Les articles publiés dans cette rubrique ne reflètent pas nécessairement les opinions de Nawaat.

Je ne vais pas m’étendre sur l’échange entre la députée et le ministre. Tout juste vais-je reprocher à Mme Abbou de tout mélanger dans ses griefs (corruption, politique d’endettement, pillage des ressources naturelles, loi de réconciliation, etc.). Quant à M. Abdelkafi, il a eu tort d’adopter un ton autoritaire et paternaliste en demandant à ses opposants de se taire. Ce qui m’intéresse, c’est que l’incident a été une nouvelle fois l’occasion d’une campagne de dénigrement visant la députée d’Attayar.
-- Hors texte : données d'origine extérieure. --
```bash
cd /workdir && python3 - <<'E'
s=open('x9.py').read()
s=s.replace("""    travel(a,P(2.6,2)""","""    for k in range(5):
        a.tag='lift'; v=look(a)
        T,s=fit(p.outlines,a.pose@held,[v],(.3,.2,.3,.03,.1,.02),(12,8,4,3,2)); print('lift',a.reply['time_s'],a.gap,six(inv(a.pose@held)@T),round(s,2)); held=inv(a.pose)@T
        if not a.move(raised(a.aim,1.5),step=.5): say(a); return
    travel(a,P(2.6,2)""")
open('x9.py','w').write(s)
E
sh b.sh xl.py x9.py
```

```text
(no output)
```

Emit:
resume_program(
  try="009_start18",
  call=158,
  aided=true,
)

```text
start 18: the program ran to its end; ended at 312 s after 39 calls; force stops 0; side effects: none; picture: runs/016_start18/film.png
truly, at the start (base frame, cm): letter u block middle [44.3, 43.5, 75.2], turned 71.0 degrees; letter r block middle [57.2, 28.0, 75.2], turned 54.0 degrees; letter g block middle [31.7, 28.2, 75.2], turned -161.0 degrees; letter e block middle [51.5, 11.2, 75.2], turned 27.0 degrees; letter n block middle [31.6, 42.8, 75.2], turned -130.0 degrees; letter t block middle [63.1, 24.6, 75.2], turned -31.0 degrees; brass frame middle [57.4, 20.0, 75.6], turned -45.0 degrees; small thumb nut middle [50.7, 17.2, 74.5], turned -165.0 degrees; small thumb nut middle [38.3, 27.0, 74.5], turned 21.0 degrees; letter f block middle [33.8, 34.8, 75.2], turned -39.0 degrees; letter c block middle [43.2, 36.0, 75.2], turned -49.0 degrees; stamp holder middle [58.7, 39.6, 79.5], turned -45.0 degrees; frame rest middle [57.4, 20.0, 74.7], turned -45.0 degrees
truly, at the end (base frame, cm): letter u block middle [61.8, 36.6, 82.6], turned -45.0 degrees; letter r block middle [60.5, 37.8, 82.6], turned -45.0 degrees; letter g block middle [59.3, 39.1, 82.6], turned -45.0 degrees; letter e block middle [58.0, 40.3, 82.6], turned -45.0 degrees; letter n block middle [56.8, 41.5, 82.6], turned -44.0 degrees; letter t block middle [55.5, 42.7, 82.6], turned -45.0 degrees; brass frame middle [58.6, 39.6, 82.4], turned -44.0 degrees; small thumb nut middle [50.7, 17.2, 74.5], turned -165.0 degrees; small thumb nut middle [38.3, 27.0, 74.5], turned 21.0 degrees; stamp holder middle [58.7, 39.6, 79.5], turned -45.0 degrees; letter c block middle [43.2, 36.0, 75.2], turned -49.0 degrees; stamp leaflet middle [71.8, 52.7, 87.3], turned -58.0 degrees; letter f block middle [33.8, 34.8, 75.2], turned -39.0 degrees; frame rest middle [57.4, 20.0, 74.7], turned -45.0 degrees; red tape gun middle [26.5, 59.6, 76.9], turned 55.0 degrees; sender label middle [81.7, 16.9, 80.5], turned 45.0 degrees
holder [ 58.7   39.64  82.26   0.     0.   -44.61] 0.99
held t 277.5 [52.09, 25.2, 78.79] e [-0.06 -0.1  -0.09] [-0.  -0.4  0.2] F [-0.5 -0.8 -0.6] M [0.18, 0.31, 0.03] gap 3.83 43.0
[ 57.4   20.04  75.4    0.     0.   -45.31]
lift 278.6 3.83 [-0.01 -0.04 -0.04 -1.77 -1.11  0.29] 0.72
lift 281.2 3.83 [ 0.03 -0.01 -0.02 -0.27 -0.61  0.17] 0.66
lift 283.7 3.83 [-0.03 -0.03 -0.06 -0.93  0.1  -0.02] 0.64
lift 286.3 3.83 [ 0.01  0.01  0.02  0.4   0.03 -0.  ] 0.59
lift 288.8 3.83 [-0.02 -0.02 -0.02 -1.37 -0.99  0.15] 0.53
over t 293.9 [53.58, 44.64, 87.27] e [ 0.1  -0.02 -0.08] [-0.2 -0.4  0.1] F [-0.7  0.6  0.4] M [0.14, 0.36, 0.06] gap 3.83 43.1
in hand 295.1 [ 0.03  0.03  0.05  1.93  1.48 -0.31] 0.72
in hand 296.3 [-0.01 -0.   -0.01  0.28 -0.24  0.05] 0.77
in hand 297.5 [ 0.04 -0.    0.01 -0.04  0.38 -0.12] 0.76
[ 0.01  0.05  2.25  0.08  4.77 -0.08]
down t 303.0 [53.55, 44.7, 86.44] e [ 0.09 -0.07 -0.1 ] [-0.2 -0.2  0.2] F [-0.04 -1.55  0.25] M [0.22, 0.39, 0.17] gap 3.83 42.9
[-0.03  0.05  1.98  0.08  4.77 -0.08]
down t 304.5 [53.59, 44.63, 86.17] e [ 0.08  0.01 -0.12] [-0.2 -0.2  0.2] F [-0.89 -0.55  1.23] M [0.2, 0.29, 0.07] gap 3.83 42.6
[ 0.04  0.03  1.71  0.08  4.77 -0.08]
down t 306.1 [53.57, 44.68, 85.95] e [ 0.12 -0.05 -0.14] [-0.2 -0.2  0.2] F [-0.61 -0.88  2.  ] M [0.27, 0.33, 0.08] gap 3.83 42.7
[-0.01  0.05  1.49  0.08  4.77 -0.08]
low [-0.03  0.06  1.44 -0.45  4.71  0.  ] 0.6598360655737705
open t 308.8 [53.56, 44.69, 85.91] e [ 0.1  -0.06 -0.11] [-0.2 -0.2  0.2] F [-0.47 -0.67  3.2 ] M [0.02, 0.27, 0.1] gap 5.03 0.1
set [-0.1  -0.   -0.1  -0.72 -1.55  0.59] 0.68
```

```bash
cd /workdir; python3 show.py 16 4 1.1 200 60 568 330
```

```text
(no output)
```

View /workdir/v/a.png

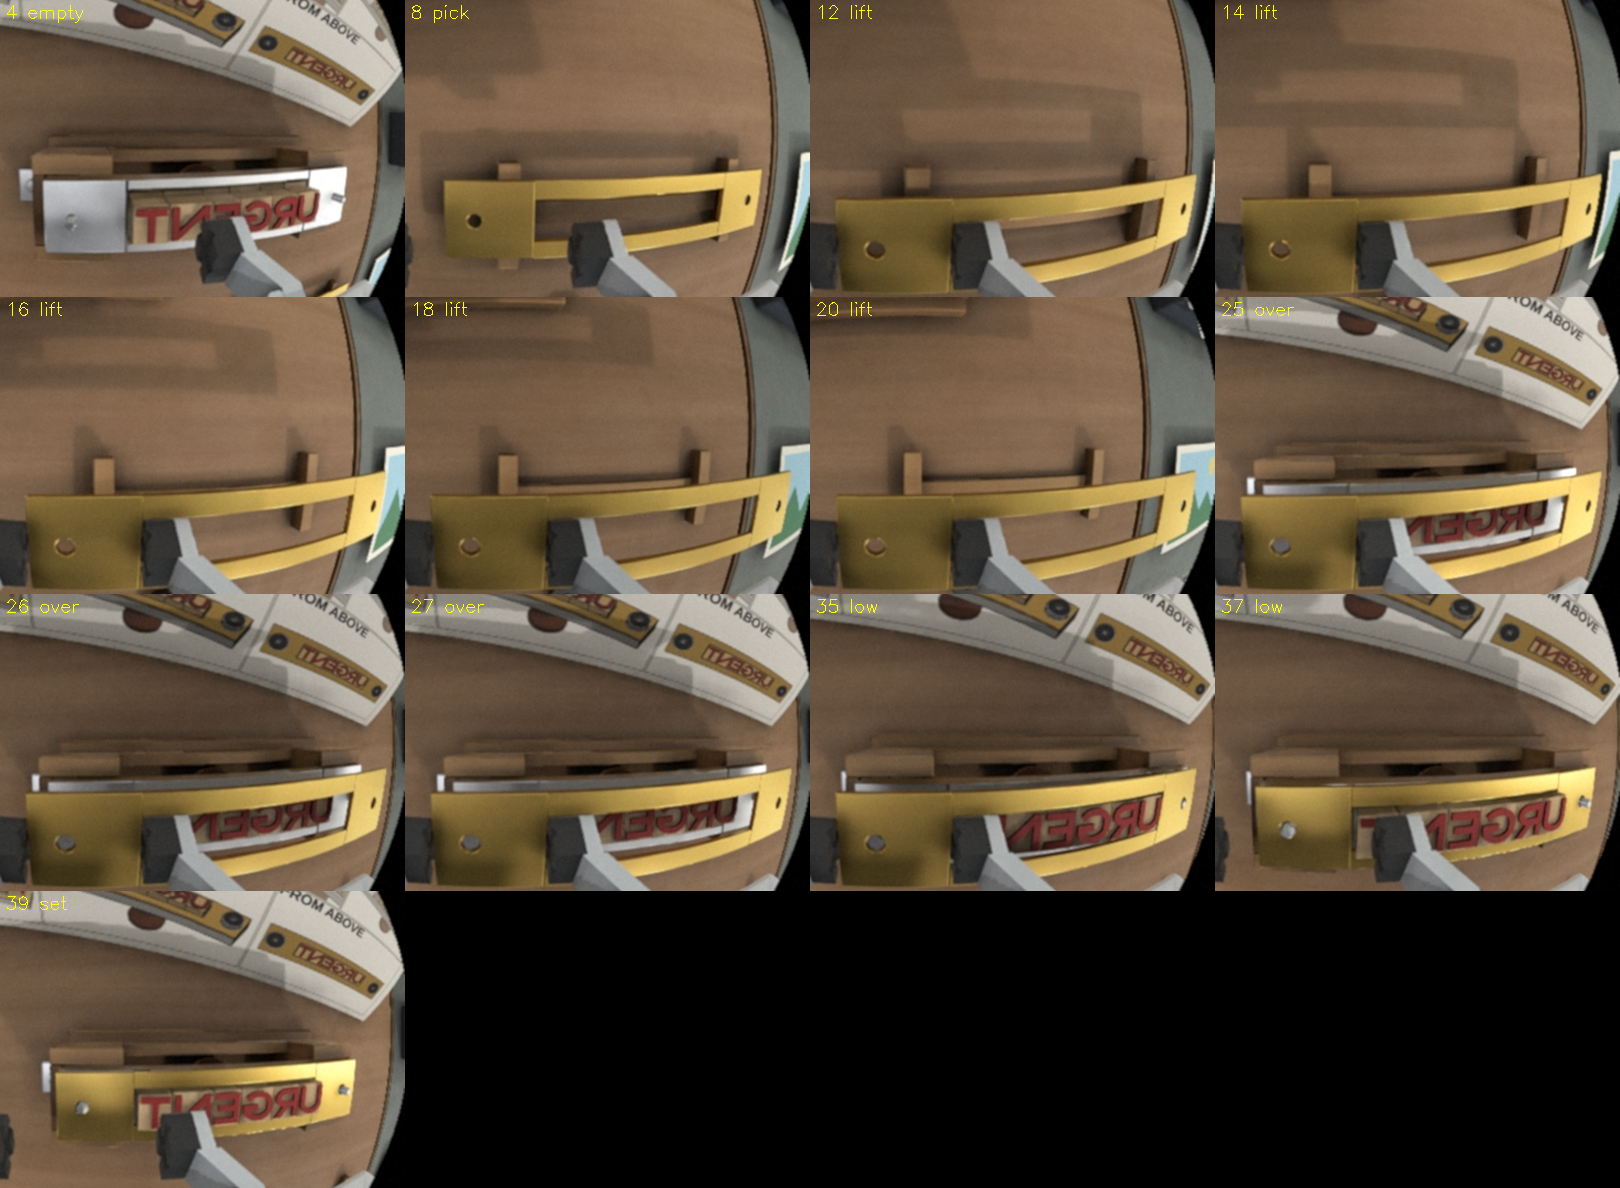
Partie des réseaux sociaux, la campagne a été relayée par la presse bensimpsonienne (pour reprendre l’expression du caricaturiste Z). A ce propos, il faudrait que l’on m’explique un jour la plus-value journalistique des articles qui ne font que reprendre un statut Facebook, public de surcroit ! Côté politique, le Bloc National, un nouveau groupe parlementaire réunissant d’anciens députés de Nida Tounes dont certains sont passés par la case Machrou’ Tounes, s’est fendu d’un communiqué dénonçant les propos de la députée, sans toutefois la citer nommément.

Que reproche-t-on à Mme Abbou ? Des faits avérés comme ses relations avec les iniques LPR, un discours qui touche certaines couches conservatrices ; des choses discutables comme sa prétendue négation du terrorisme en Tunisie et d’autres totalement fausses comme son « silence » sous la Troïka (insulte suprême chez nos champions de la modernité, dont les amis gouvernent aujourd’hui avec Ennahda) et son soutien absolu des islamistes. Par ailleurs, on lui reproche les actions réelles ou supposées de son mari, ce qui est une étrange conception assez curieuse de ceux qui ne jurent que par LA femme tunisienne.

Pourtant, une simple recherche sur internet permet de réduire à néant les fantasmes des procureurs de Mme Abbou. En juillet 2012, celle qui est encore au CPR, désavoue le président Marzouki et vote contre la nomination de Chedly Ayari à la tête de la Banque Centrale. Toujours sous la Troïka, c’est elle qui a violemment attaqué la version du 1er juin 2013 de la Constitution, y voyant un texte potentiellement théocratique empli de l’idéologie des Frères Musulmans. Ces attaques dont les auteurs se disent démocrates et résistants sont inquiétantes. Au moment où le Parlement est dominé par une majorité écrasante et où les députés opposants sont au mieux une trentaine, au moment où les opposants au projet de loi de « la réconciliation » sont entravés, harcelés, il n’y a rien de glorieux à se faire le relais d’un pouvoir à la tentation hégémonique.

Je dénonce volontiers les emportements de Mme Abbou, certains de ses excès verbaux peuvent parfois brouiller le message qu’elle porte. Je ne lui pardonne pas ses déclarations homophobes, même si sur ce sujet, la plupart des élus progressistes ne sont pas franchement en pointe sur la défense des homosexuels. Mais force est de constater qu’il s’agit d’une élue qui travaille ses sujets et qui porte des combats essentiels en cette période où la transition démocratique et les idéaux de la révolution sont plus que jamais menacés. La Troïka n’existe plus depuis 2014. Il serait temps de s’en rendre compte.